Premier Li Keqiang convened an executive meeting of the State Council on 22 August which highlighted the launch of “policies to further ease the problem of finance being difficult and expensive for small and micro-enterprises, in order to drive the financial sector to better service the real economy and  expedite stable employment and enterprise success.”

The meeting stressed several key policy themes in the near term including:

i) Maintenance of stable monetary policy and avoidance of “flood-style irrigation.”

The State Council said it would focus on targeted policy implementation, endeavour to clear out policy transmission mechanisms, encourage financial institutions to increase lending to small and micro-enterprises, and reduce financing costs.

It will also “rationally confirm small and micro-enterprise loan periods and repayment methods, contract loan assessment and approval periods, and appropriately raise the share of medium and long-term loans,” as well as steadily develop yield bonds and private placement bonds by small and medium-enterprises.

ii) Establish incentive mechanisms linking financial institution performance assessments with small and micro-loans.
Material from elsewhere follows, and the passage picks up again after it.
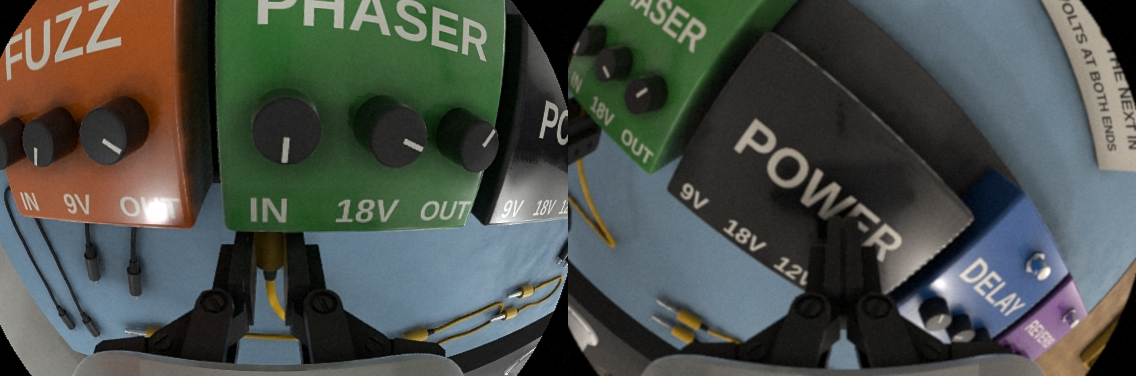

The State Council said that it would accelerate the implementation of policies to make interest revenues from loans to  micro and small-enterprises exempt from value-added taxes, and support the issuance of small and micro-enterprise asset-backed securities.

iii) Firmly place equal emphasis on driving growth and risk prevention

The State Council will optimise monitoring and assessment, establish new specialist assessment indices for small and micro-loans, ensure and that small and micro-enterprises obtain genuine benefit, and strictly ban conduct such as savings and loan links and loan tie-in sales, in order to effectively prevent and resolve credit risk.

The State Council meeting arrives just after public remarks from central bank vice-governor Zhu Hexin (朱鹤新) on the need to “invest all efforts in the proper performance of work for the finance sector to service the real economy, and properly control the sluice gate of the money supply.”

Zhu said that PBOC would absolutely refrain from engaging in “large-scale irrigation,” and instead use “mechanism innovations to raise the ability and willingness of the financial sector to service the real economy.”